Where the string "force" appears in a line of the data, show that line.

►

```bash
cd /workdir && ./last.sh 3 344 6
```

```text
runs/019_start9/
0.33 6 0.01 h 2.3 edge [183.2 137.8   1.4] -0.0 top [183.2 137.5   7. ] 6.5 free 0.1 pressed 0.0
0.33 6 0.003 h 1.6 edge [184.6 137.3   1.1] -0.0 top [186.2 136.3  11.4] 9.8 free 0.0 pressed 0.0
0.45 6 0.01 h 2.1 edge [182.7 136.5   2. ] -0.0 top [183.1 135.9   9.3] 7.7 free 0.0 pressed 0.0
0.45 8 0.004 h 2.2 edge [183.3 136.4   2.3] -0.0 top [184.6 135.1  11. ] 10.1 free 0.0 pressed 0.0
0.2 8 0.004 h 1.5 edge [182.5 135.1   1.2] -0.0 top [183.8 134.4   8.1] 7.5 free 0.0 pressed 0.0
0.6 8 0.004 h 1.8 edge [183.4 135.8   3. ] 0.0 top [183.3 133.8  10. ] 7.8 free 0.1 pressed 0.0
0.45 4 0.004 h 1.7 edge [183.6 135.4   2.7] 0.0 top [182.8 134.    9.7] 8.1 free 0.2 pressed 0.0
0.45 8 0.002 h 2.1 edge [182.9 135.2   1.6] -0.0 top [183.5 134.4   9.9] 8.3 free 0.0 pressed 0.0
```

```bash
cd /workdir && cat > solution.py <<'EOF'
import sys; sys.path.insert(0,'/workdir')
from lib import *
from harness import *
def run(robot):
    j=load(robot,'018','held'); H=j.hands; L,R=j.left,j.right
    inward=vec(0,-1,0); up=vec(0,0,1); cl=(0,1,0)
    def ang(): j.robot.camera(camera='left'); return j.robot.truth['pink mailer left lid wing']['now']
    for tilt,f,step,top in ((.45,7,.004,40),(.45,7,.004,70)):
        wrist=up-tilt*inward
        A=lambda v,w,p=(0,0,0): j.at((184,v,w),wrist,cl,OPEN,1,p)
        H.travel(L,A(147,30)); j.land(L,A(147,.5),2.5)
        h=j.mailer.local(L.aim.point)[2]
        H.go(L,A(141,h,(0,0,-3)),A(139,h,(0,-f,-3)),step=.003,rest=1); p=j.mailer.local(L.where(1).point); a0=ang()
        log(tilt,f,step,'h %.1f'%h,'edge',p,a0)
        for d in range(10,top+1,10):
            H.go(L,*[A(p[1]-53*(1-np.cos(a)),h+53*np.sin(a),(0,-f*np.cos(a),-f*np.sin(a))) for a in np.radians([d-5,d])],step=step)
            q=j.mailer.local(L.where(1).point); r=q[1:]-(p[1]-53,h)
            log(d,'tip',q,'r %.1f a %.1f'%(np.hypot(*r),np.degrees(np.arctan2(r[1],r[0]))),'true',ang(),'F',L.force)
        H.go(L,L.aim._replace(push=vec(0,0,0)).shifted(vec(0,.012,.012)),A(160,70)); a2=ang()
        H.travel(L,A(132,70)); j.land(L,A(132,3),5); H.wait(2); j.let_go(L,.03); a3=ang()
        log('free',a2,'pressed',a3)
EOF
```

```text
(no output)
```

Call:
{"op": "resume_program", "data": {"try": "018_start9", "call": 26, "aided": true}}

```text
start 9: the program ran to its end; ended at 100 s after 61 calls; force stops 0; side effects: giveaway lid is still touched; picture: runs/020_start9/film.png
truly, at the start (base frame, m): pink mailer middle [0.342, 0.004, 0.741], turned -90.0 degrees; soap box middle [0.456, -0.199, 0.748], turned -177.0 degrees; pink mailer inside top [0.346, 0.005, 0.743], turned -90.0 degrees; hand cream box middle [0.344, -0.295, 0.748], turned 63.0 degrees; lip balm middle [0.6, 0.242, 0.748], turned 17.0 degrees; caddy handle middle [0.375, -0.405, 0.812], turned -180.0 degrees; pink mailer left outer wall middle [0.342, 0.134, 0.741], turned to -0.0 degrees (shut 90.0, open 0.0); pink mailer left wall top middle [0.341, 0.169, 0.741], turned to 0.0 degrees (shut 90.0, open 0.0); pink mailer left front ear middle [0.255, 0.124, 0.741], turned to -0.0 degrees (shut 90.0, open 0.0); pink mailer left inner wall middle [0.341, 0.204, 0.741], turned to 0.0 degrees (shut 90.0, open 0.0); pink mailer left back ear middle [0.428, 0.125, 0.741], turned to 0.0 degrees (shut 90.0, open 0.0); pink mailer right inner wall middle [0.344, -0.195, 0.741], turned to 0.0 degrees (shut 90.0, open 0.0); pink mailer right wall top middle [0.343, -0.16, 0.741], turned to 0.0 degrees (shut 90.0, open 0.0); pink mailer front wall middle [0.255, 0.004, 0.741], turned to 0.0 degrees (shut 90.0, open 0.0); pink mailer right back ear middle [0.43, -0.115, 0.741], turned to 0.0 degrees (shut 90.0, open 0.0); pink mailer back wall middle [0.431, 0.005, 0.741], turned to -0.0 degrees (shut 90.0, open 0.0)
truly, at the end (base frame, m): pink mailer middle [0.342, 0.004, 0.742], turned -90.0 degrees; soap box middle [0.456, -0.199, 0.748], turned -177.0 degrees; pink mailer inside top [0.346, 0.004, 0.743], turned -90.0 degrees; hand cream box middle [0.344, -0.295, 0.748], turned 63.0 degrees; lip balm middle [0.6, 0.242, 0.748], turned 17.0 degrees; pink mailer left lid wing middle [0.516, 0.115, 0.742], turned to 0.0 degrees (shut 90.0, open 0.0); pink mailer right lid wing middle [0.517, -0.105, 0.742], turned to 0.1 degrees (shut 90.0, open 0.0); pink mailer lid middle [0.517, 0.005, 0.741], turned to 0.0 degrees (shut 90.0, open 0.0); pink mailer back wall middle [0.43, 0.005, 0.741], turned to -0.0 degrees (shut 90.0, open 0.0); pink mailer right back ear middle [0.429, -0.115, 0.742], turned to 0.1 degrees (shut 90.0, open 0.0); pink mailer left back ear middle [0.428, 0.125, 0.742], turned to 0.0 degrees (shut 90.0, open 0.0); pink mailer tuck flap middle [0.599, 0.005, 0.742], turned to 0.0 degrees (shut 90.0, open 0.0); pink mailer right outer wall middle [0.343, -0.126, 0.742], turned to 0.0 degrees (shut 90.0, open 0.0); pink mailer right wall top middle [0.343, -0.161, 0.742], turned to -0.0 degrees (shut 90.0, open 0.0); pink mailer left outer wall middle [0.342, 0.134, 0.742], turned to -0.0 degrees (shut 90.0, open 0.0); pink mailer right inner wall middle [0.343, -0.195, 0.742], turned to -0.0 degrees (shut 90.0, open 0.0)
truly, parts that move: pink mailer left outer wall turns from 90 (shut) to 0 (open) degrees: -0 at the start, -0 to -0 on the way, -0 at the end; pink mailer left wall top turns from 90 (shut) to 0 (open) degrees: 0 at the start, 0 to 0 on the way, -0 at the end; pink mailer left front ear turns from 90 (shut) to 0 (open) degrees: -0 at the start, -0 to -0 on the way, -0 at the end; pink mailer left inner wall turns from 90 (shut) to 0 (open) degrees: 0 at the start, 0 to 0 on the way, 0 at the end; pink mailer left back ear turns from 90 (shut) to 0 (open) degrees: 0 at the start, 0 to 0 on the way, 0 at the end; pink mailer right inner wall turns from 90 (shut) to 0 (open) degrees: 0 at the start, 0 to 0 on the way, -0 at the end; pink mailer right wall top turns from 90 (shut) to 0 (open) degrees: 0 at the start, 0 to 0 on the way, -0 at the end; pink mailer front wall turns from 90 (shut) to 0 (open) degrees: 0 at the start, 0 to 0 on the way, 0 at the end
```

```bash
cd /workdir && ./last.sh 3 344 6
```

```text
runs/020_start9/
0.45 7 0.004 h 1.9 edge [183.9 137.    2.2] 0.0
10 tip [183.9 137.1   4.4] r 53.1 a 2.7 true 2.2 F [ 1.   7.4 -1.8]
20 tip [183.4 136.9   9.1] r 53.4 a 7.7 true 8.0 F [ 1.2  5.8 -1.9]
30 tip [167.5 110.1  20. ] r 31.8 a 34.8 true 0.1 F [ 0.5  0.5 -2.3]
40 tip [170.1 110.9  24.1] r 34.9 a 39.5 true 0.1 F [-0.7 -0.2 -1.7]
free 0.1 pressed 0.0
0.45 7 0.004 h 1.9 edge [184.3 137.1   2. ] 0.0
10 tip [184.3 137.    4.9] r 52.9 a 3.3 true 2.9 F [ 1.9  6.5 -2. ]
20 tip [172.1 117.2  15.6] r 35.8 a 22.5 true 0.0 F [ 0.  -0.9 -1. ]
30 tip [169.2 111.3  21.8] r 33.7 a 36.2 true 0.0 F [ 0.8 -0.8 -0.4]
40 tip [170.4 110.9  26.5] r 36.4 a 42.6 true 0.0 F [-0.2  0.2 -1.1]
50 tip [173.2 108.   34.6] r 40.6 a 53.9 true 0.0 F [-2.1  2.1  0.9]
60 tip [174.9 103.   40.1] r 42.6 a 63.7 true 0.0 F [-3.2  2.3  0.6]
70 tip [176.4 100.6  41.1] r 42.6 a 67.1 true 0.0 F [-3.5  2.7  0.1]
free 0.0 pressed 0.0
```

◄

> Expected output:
            log(d,'tip',q,'r %.1f a %.1f'%(np.hypot(*r),np.degrees(np.arctan2(r[1],r[0]))),'true',ang(),'F',L.force)
start 9: the program ran to its end; ended at 100 s after 61 calls; force stops 0; side effects: giveaway lid is still touched; picture: runs/020_start9/film.png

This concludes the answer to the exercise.